I hoping you savvy economical people might be able to help me with some advice?

I am certain that there will be some sort of recession perhaps Depression, which as another similar post covers a significant property bubble burst as the prices are very over inflated & combined with all this health scare stuff, properties I guess are not being sold. combined with that the deferments on mortgage payment will start showing soon so I dont see a great future for property in the next few years. 

My houses mortgage was fixed at 2.14% for 24 years and the 5 years fixed ends in July 2022. It will then go to 3.44%.
Early repayment fee is £4,645 jun - may 2020-2021 / 2,278 june 2021 - May 2022. 

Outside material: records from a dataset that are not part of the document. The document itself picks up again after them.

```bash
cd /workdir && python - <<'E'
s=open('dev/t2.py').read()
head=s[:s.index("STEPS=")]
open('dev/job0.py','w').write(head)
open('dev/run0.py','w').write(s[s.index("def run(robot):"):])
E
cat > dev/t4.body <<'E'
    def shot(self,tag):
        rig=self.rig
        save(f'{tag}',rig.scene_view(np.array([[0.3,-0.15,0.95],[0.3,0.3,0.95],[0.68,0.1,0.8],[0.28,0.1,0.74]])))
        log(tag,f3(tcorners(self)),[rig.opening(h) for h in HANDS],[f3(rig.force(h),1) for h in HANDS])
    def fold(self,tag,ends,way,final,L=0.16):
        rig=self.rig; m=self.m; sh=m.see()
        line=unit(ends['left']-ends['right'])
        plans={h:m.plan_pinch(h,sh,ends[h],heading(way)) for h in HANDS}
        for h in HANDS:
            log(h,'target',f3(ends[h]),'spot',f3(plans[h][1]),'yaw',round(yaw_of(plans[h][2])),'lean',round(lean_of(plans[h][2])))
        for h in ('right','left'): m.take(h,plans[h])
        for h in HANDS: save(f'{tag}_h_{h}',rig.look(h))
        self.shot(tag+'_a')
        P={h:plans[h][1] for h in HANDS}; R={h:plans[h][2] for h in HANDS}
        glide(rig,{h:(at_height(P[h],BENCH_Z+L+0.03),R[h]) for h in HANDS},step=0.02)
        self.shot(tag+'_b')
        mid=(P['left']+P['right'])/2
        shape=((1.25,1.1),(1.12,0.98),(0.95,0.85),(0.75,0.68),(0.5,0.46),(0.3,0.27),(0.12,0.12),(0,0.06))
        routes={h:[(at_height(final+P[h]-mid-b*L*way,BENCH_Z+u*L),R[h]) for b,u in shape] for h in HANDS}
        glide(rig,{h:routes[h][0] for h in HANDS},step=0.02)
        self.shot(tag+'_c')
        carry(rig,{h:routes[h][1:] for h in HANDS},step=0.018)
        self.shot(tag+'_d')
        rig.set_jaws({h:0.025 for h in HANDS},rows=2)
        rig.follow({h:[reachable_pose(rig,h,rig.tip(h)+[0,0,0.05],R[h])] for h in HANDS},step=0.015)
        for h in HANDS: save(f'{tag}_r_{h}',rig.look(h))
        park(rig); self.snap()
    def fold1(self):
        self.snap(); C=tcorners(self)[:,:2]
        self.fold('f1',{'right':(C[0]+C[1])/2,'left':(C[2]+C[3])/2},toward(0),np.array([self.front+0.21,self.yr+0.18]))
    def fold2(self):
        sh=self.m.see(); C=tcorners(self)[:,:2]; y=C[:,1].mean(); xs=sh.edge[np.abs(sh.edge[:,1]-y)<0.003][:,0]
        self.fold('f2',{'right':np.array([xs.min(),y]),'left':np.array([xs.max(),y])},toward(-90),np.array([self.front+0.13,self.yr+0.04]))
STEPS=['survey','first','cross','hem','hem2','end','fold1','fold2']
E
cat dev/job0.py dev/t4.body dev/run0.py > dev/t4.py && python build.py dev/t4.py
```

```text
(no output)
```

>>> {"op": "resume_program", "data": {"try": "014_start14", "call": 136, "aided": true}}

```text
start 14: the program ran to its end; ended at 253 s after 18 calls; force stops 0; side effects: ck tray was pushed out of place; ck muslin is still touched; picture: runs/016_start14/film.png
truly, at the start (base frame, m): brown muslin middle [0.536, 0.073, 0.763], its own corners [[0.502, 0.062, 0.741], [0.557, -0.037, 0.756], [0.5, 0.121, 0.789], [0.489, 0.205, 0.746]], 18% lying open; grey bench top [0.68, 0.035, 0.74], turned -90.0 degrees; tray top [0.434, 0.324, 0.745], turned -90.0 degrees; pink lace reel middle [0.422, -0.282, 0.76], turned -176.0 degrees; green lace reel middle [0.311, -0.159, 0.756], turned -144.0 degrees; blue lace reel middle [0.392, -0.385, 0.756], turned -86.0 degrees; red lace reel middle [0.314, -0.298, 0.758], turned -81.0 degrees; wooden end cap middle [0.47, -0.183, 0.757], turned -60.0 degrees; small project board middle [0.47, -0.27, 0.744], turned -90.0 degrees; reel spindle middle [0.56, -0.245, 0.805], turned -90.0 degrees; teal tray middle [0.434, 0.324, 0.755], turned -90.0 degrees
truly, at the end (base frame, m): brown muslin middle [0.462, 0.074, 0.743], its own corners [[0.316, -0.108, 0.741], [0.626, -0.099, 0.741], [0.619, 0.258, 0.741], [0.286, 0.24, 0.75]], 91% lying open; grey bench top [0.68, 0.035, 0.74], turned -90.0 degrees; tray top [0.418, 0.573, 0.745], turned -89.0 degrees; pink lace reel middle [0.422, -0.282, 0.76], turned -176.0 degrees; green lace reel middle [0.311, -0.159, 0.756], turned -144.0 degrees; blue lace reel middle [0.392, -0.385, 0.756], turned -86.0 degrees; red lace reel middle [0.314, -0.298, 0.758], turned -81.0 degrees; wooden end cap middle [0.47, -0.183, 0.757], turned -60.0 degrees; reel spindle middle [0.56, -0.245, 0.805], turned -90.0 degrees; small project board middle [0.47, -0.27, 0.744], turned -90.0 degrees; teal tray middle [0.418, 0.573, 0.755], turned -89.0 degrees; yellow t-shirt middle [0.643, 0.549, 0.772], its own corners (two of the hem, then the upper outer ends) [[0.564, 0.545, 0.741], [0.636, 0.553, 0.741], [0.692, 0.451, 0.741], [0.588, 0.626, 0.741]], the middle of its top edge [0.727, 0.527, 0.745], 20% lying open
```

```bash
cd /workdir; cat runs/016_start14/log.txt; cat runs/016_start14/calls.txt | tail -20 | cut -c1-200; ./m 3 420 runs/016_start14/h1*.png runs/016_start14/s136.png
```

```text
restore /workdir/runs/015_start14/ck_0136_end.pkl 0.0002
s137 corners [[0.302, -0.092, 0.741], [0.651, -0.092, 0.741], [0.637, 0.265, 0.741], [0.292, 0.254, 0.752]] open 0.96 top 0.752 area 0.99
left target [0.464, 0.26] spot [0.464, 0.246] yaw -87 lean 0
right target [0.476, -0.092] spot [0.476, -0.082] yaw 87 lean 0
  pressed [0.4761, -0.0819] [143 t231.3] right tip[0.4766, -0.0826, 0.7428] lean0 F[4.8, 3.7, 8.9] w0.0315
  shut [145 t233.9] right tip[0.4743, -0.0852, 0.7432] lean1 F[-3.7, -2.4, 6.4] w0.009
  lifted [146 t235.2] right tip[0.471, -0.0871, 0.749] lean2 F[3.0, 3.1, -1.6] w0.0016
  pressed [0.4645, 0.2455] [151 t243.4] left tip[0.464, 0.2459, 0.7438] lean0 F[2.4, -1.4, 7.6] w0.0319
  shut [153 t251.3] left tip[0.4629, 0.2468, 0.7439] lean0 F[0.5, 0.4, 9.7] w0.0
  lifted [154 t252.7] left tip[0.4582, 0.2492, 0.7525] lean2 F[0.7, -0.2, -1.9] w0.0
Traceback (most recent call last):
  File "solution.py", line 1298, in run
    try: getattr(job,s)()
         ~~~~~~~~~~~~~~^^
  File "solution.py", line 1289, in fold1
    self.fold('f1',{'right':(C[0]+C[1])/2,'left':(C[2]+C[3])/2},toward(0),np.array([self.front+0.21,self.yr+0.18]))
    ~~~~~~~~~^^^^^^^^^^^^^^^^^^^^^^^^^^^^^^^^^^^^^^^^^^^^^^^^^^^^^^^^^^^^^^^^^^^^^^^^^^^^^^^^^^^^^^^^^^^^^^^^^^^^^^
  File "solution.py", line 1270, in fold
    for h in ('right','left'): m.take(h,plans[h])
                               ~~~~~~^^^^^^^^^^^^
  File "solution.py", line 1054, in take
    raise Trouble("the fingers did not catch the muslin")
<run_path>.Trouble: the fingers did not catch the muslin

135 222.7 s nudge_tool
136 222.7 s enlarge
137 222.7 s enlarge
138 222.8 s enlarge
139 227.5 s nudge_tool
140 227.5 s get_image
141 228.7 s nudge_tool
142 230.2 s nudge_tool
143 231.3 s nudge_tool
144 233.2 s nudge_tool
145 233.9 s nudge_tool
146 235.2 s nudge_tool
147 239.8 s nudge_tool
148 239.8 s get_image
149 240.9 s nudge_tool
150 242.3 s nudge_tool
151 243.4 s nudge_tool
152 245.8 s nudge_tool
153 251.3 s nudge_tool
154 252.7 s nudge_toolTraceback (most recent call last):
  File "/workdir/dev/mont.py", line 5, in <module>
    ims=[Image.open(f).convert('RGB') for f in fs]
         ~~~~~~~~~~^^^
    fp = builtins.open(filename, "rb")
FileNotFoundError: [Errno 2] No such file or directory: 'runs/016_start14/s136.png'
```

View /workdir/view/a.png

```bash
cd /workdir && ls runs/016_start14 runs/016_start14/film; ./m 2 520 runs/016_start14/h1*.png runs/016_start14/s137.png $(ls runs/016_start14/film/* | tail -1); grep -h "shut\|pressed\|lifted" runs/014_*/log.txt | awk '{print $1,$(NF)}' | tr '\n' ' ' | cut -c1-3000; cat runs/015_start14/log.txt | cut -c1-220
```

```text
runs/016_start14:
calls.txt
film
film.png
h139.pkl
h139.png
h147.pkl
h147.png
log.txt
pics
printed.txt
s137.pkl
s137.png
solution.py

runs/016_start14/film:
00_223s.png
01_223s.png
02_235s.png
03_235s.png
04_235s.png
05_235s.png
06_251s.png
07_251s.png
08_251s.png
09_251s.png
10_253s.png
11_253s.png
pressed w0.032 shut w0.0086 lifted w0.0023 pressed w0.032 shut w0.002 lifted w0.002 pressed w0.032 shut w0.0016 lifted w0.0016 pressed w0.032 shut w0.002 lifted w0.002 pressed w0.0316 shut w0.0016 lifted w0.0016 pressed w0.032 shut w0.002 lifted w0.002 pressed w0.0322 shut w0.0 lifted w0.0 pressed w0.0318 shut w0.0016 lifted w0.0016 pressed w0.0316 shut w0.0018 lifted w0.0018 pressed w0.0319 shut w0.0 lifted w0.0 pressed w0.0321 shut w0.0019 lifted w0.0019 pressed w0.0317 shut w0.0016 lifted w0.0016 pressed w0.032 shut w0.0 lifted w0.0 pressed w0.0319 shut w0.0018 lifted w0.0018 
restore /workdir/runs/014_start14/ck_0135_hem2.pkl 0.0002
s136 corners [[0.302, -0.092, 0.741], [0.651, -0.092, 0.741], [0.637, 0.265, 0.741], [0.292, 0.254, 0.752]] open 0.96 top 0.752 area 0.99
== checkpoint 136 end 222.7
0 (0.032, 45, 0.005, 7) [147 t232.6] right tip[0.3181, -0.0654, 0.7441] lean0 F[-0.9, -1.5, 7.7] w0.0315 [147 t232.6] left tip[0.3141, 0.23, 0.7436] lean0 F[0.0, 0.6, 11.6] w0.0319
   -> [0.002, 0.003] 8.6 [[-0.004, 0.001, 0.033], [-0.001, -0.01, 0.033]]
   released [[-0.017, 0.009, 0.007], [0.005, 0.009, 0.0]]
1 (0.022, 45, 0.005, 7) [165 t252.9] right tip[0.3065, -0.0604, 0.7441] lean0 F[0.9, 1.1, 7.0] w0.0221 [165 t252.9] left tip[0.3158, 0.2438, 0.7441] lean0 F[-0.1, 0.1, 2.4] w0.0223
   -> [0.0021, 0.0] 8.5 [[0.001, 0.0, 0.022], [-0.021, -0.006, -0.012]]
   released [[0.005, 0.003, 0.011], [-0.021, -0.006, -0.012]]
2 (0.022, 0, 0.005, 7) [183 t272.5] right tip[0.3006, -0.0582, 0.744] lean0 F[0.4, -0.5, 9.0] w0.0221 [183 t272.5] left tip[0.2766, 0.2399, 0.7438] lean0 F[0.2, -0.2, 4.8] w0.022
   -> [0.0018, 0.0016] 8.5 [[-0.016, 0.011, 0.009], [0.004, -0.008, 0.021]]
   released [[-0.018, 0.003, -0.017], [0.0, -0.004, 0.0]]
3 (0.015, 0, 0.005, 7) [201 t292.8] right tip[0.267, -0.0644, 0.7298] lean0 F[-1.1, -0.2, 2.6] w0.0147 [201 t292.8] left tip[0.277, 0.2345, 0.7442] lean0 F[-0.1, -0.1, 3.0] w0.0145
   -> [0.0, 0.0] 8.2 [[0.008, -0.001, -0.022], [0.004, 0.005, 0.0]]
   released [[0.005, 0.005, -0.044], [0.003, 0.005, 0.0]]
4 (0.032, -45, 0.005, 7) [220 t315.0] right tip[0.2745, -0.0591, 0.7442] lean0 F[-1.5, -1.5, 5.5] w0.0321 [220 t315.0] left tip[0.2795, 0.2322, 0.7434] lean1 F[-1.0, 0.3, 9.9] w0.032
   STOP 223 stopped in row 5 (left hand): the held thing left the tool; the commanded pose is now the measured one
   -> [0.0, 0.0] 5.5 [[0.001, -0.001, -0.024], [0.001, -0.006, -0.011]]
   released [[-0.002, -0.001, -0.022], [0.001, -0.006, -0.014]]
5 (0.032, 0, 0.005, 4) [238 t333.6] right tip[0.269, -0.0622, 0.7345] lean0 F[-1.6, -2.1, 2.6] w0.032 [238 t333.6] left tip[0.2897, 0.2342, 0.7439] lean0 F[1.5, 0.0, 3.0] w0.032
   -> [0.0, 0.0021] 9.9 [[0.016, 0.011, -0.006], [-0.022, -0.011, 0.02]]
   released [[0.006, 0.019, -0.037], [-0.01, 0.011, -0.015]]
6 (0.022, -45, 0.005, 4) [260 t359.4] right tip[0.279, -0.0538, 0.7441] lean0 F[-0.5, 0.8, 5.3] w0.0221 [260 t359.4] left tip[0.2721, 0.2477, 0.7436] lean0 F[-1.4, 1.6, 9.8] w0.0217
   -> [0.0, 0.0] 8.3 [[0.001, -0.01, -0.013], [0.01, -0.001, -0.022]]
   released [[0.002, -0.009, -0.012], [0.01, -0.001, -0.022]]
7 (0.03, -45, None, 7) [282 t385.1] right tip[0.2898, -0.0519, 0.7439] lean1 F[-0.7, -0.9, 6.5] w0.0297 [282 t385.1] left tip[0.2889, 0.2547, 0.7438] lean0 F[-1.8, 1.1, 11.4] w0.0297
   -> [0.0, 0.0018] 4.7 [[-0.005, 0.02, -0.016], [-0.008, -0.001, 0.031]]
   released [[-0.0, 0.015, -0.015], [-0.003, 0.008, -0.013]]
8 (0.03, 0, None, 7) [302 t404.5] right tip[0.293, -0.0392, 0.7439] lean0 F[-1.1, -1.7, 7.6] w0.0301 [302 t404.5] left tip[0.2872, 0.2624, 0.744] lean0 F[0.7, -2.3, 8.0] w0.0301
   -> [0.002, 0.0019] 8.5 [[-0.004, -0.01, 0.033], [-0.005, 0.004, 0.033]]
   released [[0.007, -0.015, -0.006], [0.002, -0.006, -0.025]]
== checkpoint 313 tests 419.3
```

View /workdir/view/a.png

I dont have a clue about this really, but my best guess is that my property would be valued over what we paid for it atm. Probbaly about £20,000 I would say. 
Also as far as I can see interest rates seem to be super low & they are just handing over money without any checks to maintain the books. 

What do I do? Do I wait until the 5 years is up or forfeit that amount for a 10 year fixed rate. 

1: Just leave it & if the interest rate is over 3.75% then just keep it running?
2: remortgage in 2022, but my house could be worth significantly less, thus meaning I owe a lot more than £4,645. 
3: Remortgage now (or even in June Next year) and make the most of a relaxed economy. 

Im guessing that interest rates will sky rocket if the economy tanks & lending will not be as laid back. 
So 3: would be preferable as the house is worth more than we paid for it. 

10 years fixed  would give me superb piece of mind even in the region of 2%.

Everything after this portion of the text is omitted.